El gobierno de Brasil puso en marcha un operativo de alcance nacional para enfrentar los efectos del fenómeno climático El Niño, cuya intensificación se espera entre octubre y diciembre. Bajo la coordinación de la Jefatura de Gabinete, unas 20 carteras ministeriales trabajarán de manera conjunta para anticipar y mitigar los daños en infraestructura, producción y comunidades vulnerables.
El ministro de Integración y Desarrollo Regional, Waldez Góes, explicó que el país se mantiene en “estado de vigilancia y movilización permanente” para responder a eventuales emergencias. Las autoridades federales apuntan a reforzar la articulación con gobernadores y alcaldías, especialmente en las zonas históricamente más expuestas a inundaciones y sequías.
El Niño es un fenómeno climático global asociado a variaciones en los vientos y en la temperatura de la superficie del mar en el Pacífico tropical. Cuando se intensifica, altera los patrones de lluvias y temperaturas en distintas regiones del planeta, con consecuencias directas sobre la producción agropecuaria, la disponibilidad de agua y la ocurrencia de desastres naturales.
Regiones más expuestas y riesgos previstos
De acuerdo con las proyecciones oficiales brasileñas, El Niño podría comenzar entre julio y septiembre y ganar fuerza en el último trimestre del año.
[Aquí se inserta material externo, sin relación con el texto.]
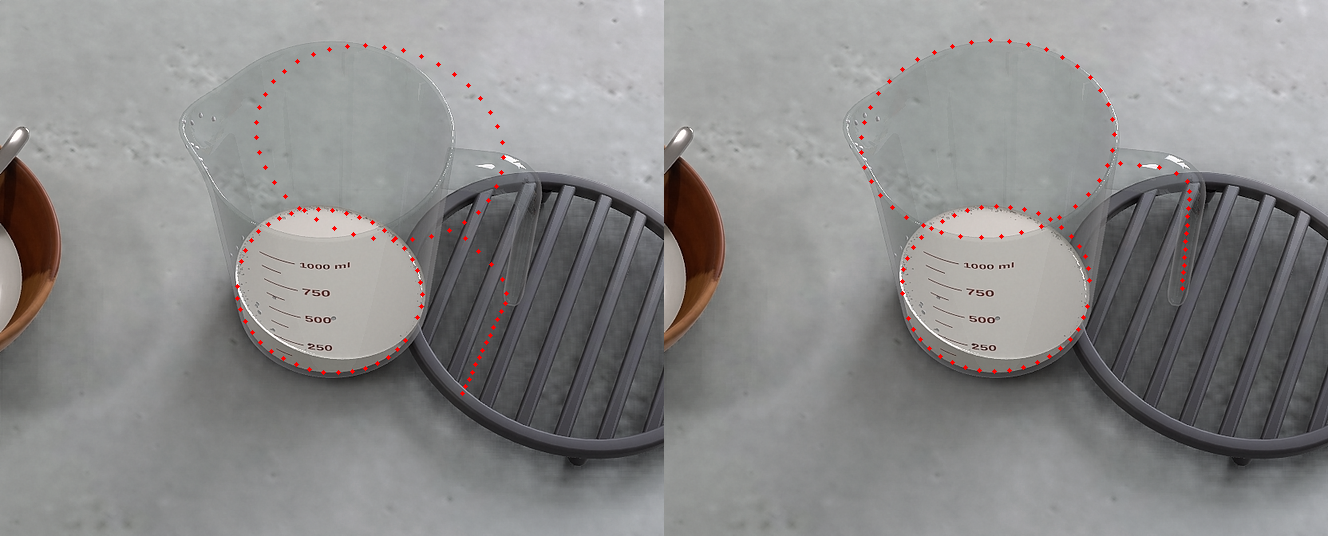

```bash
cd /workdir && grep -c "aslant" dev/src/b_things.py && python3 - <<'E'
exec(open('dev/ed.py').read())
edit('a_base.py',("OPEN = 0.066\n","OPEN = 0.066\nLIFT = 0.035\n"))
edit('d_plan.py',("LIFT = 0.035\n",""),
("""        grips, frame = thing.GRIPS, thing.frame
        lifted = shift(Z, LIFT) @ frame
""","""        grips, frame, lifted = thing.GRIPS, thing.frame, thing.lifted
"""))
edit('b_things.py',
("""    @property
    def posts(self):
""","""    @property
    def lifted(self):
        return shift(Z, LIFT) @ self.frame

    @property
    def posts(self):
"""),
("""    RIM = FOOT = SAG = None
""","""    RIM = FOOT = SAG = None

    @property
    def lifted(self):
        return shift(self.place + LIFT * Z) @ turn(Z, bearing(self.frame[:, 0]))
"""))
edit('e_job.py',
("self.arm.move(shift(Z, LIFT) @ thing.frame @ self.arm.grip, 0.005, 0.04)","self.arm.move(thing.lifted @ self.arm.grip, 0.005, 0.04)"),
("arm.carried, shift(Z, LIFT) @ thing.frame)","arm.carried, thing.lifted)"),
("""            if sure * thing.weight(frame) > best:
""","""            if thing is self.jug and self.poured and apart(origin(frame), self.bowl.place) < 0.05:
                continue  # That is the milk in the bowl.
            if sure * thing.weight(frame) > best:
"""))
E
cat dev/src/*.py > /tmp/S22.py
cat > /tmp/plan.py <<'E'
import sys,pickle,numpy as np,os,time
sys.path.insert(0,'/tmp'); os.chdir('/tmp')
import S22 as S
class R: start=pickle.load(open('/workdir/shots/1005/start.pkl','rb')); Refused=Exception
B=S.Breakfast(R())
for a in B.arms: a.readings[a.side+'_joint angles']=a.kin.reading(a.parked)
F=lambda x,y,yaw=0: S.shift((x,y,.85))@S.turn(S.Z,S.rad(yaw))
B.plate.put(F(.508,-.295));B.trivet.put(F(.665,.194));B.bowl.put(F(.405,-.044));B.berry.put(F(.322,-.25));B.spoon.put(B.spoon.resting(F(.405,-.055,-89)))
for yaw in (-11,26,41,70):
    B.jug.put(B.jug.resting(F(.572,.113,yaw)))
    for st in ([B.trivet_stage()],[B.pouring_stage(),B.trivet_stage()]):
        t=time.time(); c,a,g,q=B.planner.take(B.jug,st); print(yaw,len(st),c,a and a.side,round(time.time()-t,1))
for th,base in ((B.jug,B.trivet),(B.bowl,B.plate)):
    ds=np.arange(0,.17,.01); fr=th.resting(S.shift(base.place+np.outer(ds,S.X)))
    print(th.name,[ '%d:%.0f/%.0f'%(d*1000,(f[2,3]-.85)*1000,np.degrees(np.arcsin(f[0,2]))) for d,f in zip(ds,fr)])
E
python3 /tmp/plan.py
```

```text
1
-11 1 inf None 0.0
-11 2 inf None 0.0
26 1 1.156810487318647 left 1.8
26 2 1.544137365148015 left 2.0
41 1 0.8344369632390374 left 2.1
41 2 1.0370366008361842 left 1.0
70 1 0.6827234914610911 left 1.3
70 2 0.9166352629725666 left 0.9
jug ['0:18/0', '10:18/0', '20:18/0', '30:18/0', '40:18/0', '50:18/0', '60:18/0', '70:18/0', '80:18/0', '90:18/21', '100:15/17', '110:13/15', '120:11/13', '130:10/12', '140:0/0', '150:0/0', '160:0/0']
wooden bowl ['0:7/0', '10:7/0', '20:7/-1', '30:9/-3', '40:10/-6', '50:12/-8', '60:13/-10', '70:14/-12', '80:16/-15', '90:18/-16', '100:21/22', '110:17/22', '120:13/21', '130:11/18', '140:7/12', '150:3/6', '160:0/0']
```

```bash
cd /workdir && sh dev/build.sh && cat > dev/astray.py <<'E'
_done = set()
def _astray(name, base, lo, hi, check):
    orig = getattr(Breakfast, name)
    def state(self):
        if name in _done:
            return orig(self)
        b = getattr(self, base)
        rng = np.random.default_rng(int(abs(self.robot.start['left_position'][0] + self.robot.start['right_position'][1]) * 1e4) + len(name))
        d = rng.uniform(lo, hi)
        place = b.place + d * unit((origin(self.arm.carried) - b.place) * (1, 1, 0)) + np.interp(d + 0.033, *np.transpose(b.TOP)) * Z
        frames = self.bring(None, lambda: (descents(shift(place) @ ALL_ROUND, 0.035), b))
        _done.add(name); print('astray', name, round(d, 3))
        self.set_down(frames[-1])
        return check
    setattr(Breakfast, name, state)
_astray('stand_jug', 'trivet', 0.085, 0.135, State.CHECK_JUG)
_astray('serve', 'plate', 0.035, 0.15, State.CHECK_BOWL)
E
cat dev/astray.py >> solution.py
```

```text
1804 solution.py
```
Los modelos climáticos prevén distintos impactos según la región:
- Norte y nordeste: riesgo elevado de sequías y escasez hídrica, con presión sobre sistemas de abastecimiento urbano y rural.
- Sur: aumento de lluvias e inundaciones, con posibilidad de crecidas de ríos, deslizamientos y daños en zonas urbanas y rurales.
- Centro-oeste y sudeste: invierno menos riguroso, temperaturas más altas y riesgo de sequía, en particular en el Pantanal.
Góes destacó el rol del Plan Nacional de Protección y Defensa Civil y del sistema Defensa Civil Alerta, que envía mensajes automáticos a teléfonos móviles en áreas con riesgo inminente. El objetivo es ganar tiempo para evacuaciones preventivas, cortes de rutas o suspensión de actividades cuando sea necesario.
Impacto sobre la agricultura y la logística exportadora
Un informe de la filial brasileña del banco Santander advirtió que el episodio de El Niño previsto para este año podría transformarse en un “Super Niño”, con una probabilidad estimada del 63 %. Ese escenario golpearía de lleno a la agricultura, pilar de la economía brasileña y actor clave en los mercados globales de alimentos.
En el norte del país, donde se concentran importantes áreas de producción de soja y maíz destinadas a exportación, la principal preocupación son las sequías prolongadas. La altura del río Tapajós, uno de los grandes afluentes del Amazonas, podría ubicarse cerca de 0,9 metros por debajo de sus niveles habituales debido a la falta de lluvias en la selva.
El Tapajós forma parte del Arco Norte, una red de puertos y estaciones de transbordo que conecta la producción agrícola de Mato Grosso, la mayor región sojera de Sudamérica, con los puertos exportadores. Según la Compañía Nacional de Abastecimiento (Conab), el Arco Norte concentró en los primeros 10 meses de 2025 el 37,2 % de las exportaciones brasileñas de soja y el 41,3 % de las de maíz, consolidándose como corredor logístico estratégico.
La menor navegabilidad de los ríos podría encarecer el transporte, obligar a desviar cargas a otras rutas y generar demoras en el flujo hacia los mercados internacionales. Para la Argentina y la región, cualquier alteración en la oferta brasileña de granos, maíz y arroz tiene impacto en precios, competencia y planificación de las campañas agrícolas.
Desafío político y climático a meses de las elecciones
El ministro Góes aseguró que las acciones de prevención y respuesta no se verán condicionadas por las elecciones generales previstas para octubre en Brasil. El gobierno busca transmitir la idea de que la estructura de Defensa Civil y las políticas de gestión de riesgos seguirán activas, independientemente del calendario electoral.
“Brasil está permanentemente preparado, se mantiene en vigilancia y movilizado para dar respuesta a la sociedad”, afirmó Waldez Góes, ministro de Integración y Desarrollo Regional.
En un contexto de eventos climáticos extremos cada vez más frecuentes, el desarrollo de sistemas de alerta temprana, la planificación urbana y la protección de infraestructuras críticas se consolidan como ejes centrales de la agenda pública brasileña. La evolución de El Niño en los próximos meses será seguida con atención por toda la región, incluido el sector agroindustrial argentino, atento a posibles cambios en la oferta y en los precios internacionales.